Whether or not women should get paid for their work in the house is a matter of debate and might be best left to personal opinion. However, it is essential to acknowledge the value of their work and support policies that promote gender equality and fair compensation for all types of work, including unpaid care work.

Women Working after Marriage

A recent National Family Health Survey (NFHS-5) report suggested that only 32% of married women aged 18 and 49 are employed. This percentage is much higher for married men in the country, 98% for the same age group. Fortunately, this percentage has increased compared to the last report of NFHS-4. 

As the doors of women’s jobs open, women also take advantage of the various opportunities they are eligible for. With the nation’s growing economy, more and more women are getting their home businesses up and running, freelancing, and providing services to generate alternate streams of income for their families. 

Although women are being empowered and are increasingly working, most women end up having to take a break from their careers due to some or other responsibilities, like childbirth, rearing of infants, transfer of spouse’s work location, etc., which is looked down on when returning to work after a gap.

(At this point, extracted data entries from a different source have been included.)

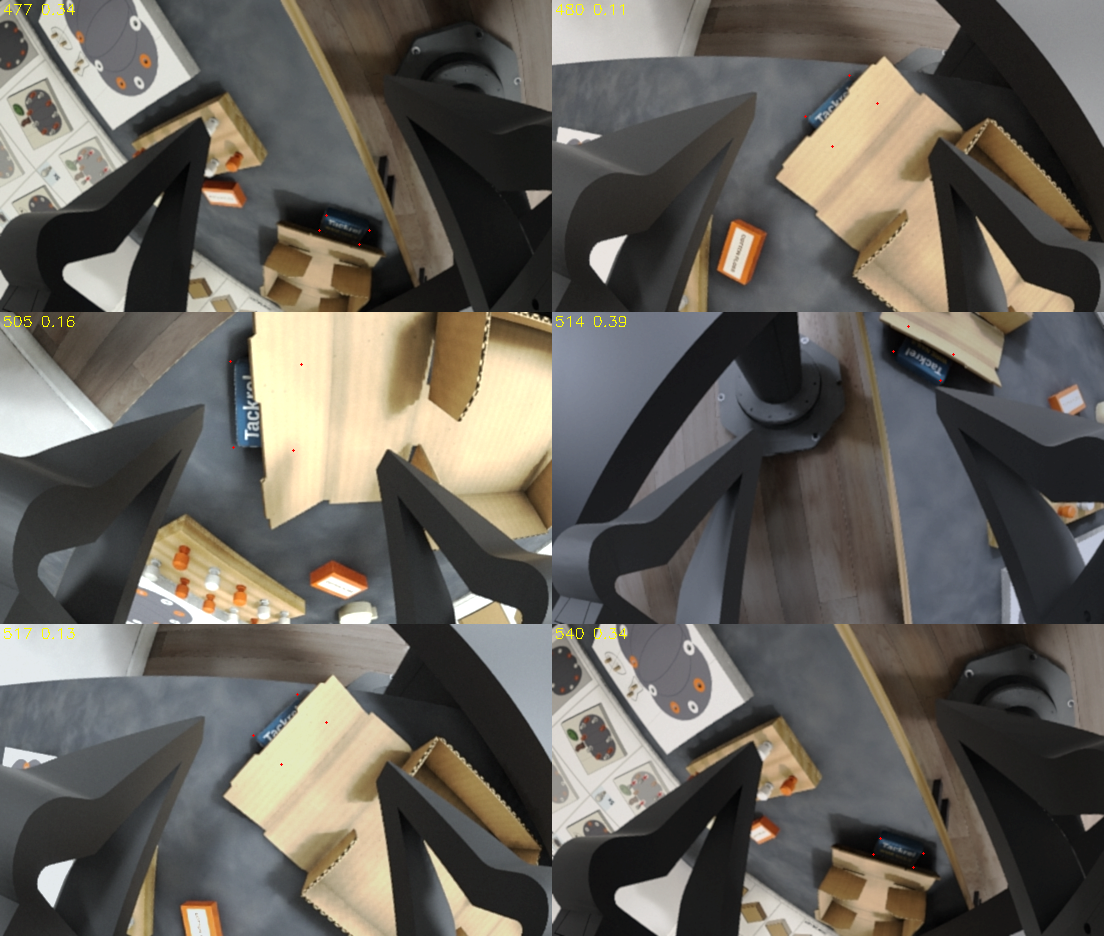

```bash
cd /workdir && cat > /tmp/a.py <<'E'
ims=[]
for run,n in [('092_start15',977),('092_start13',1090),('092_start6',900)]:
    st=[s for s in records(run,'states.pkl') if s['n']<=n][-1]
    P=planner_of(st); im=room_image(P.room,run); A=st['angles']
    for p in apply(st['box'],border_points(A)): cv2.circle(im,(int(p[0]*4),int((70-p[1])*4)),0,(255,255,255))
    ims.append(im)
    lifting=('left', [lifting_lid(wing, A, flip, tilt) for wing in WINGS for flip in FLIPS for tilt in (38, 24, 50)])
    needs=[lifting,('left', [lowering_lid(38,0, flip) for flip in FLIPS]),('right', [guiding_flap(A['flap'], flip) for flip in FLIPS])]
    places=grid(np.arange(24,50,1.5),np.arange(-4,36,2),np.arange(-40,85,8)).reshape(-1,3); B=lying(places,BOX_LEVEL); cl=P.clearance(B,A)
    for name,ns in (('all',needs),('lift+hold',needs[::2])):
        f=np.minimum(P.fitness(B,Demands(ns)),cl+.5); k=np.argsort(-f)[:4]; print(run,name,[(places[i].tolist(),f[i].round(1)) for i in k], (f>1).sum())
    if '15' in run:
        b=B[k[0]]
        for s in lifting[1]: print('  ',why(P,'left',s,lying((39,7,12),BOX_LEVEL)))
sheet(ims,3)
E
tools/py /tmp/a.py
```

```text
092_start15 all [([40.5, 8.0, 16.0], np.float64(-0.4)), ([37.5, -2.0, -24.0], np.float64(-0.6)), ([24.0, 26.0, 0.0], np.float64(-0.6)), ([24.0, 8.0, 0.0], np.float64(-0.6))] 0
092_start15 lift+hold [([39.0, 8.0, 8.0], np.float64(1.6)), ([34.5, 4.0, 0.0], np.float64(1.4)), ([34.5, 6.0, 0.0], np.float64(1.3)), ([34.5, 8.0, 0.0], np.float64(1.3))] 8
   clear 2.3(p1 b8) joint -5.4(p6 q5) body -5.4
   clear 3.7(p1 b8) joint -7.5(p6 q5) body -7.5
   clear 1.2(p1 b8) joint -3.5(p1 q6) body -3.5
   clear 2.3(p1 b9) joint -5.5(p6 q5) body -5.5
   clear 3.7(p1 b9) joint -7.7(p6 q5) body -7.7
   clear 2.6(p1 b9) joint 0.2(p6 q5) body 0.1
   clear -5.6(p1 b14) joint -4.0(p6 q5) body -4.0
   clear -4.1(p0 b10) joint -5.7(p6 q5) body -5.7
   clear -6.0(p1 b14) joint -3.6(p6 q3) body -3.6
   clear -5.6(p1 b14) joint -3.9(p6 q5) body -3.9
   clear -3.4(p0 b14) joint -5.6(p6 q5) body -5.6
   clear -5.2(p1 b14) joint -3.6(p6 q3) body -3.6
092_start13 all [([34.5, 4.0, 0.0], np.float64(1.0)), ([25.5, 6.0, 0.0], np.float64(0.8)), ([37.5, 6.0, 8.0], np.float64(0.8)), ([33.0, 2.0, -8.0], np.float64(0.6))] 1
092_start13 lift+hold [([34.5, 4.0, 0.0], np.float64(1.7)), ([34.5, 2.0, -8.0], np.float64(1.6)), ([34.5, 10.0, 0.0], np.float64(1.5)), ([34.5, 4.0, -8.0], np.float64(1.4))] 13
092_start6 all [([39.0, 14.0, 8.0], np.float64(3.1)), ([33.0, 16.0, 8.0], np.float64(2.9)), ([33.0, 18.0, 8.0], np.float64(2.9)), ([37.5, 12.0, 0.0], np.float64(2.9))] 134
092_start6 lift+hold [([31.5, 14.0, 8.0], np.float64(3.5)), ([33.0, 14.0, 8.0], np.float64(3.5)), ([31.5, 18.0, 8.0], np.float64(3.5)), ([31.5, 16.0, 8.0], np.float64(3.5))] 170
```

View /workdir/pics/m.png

A recent report by the National Sample Survey Office (NSSO) on women’s participation in India’s economy estimates that there are over 20 million housewives in the country. The report further said that the share of housewives in the GDP of India is expected to increase in the next few years as women become more empowered.

Women in Leadership

In India, 17.1% of the board seats are held by women, according to the latest edition of Deloitte Global’s Women in the Boardroom report. This is 9.4% higher than the 2014 edition when the Companies Act mandated that one woman should be on every board. In addition, 3.6% of board chairs are female, 0.9% lower than the 2018 figure. 

There is a definite improvement, and the momentum of change is picking up, yet there is a long way to go for us to be recognised as an equitable society.

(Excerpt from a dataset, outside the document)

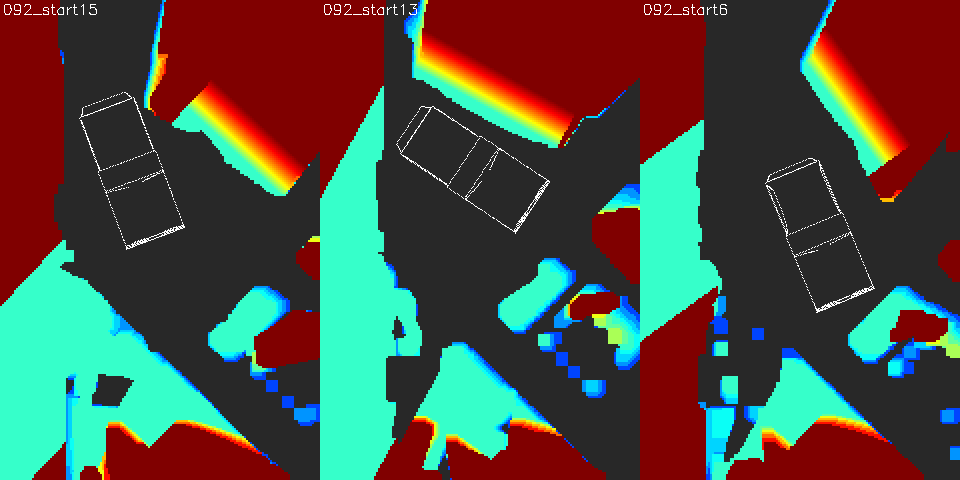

Helping Women Transition back to Work

It is a common misconception that women with gaps in their resumes lack experience. Women should be credited for their experience in running their home enterprises. They develop and leverage a myriad of skills like, soft skills, conflict resolution, health management, and people management skills while managing a household. They also manage their household’s monthly budget, providing them with practical financial management experience. They should be recognised at par based on these experiences if not equal to their male counterparts with professional enterprise experience.

Still, women often find it challenging to transition back into the workforce after taking a break from their careers.  However, they can successfully make the transition with proper support and guidance. This can be achieved through mentorship programs, career counselling, online courses and programs, and staying current with job market trends.

Many companies, like Goldman Sachs, Cloudflare, Microsoft, Morgan Stanley, Accenture, Amazon, IBM, etc., have offered return-to-work programs to help women transition back to work through numerous programs. These programs run for a few months providing Training, experience & Networking opportunities to professionals for a smooth transition.

Countries Supporting Women

Many countries have implemented policies and programs to empower women and this is to help them transition back to work after taking time off for caregiving responsibilities. Here are some examples:

  • The Canadian government provides numerous programs and initiatives to help women re-enter the workforce. These include job training, subsidised childcare, and tax credits for caregivers.
  • Sweden has one of the world’s most generous parental leave policies, with up to 480 days of paid leave per child. The government also offers subsidised child care and flexible work arrangements.
  • The UK has multiple programs to aid women returning to work. “The Women Returners Network” is one of them, and it offers coaching, training, and job opportunities for women who have taken a career break.
  • The Australian government provides various programs to aid women in returning to work. These initiatives include free career counselling, flexible work arrangements, and subsidies for child care.
  • France has implemented various policies to support working mothers. These include subsidised child care, paid parental leave and the right to request flexible work arrangements.

Conclusion

Women in India have and continue to face significant challenges through social stigma and discrimination due to their lack of formal employment, despite their vital role in households and communities and the experience they gain from this home enterprise management. However, there is hope for change as more and more women are taking advantage of various opportunities to generate income from their homes. 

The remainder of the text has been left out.